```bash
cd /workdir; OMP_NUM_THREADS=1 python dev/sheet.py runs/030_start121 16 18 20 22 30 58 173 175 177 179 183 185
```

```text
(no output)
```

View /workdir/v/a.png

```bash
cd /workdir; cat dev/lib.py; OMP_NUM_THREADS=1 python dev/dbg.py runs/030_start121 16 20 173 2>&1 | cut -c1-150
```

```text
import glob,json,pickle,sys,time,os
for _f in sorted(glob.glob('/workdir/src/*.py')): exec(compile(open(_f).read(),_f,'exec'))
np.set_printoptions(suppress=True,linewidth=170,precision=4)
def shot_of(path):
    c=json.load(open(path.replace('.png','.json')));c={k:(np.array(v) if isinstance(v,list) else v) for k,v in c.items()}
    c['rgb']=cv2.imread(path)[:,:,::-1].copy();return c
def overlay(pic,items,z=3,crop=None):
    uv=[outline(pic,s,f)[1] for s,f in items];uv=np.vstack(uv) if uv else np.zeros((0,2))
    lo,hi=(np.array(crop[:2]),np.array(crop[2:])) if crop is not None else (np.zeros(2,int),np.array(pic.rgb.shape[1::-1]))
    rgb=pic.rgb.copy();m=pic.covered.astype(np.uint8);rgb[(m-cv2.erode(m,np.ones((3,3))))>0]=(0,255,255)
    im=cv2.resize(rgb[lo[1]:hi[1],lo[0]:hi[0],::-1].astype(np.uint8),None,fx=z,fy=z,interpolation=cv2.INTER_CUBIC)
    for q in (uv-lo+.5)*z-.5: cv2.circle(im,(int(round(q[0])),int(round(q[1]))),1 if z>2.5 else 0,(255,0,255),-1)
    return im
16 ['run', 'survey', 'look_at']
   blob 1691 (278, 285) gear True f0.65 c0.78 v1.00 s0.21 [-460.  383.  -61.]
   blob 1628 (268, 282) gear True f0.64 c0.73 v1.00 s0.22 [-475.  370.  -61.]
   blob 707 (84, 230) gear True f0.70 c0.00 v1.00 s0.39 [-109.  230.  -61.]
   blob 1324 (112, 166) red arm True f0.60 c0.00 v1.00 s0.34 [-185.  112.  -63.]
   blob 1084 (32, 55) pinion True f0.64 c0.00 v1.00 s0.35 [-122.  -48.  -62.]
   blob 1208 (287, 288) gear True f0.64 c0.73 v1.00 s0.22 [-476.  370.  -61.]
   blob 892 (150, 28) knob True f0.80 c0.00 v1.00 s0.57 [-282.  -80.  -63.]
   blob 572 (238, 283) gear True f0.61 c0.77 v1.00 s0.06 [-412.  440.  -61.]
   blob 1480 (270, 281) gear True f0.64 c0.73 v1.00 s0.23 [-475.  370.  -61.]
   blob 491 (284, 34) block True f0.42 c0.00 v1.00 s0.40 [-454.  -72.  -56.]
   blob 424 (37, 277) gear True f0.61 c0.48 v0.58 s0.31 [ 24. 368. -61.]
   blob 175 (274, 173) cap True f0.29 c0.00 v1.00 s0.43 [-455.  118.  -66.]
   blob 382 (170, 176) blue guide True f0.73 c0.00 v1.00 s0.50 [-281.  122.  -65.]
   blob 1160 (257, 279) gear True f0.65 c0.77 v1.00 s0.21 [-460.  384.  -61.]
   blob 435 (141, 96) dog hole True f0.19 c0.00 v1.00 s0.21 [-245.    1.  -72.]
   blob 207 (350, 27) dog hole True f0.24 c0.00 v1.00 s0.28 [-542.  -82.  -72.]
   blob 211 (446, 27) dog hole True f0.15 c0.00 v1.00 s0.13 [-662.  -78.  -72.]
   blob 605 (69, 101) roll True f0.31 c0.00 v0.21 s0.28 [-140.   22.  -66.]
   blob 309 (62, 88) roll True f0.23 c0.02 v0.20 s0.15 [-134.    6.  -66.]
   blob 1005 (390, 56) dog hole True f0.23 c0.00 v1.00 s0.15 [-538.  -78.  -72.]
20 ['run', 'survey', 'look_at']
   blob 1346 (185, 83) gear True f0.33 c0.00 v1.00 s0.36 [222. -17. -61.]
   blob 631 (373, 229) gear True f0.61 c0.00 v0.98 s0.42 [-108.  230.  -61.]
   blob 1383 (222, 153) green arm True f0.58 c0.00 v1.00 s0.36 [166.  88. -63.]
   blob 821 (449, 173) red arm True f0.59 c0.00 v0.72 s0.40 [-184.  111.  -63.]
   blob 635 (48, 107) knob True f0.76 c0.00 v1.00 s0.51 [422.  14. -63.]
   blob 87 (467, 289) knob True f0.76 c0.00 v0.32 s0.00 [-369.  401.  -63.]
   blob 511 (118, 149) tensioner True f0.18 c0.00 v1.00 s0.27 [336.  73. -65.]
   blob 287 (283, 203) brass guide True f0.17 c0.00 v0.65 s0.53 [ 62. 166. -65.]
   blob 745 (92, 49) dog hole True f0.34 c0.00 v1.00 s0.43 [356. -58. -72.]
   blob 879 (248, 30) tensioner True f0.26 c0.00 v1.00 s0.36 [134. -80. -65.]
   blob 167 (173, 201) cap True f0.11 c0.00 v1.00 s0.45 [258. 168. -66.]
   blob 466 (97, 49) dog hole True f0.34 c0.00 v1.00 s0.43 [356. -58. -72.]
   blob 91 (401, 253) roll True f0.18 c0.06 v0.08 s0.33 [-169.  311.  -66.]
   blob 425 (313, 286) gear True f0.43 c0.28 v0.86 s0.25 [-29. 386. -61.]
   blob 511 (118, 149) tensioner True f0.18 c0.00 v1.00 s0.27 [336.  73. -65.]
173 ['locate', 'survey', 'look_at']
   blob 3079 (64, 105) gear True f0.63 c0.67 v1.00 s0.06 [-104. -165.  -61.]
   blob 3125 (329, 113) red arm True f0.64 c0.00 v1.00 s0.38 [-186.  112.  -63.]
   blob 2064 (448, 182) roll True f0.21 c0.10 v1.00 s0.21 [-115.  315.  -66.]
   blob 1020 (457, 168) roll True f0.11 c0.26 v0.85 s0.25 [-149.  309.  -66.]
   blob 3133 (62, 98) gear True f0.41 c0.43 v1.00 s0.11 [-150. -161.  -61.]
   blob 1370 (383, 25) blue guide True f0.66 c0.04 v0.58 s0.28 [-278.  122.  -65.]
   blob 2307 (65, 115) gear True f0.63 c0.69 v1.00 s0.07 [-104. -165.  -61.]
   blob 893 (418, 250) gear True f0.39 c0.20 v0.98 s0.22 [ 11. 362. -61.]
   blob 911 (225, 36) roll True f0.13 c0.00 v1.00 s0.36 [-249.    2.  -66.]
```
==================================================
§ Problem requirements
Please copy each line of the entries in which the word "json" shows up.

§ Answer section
import glob,json,pickle,sys,time,os
    c=json.load(open(path.replace('.png','.json')));c={k:(np.array(v) if isinstance(v,list) else v) for k,v in c.items()}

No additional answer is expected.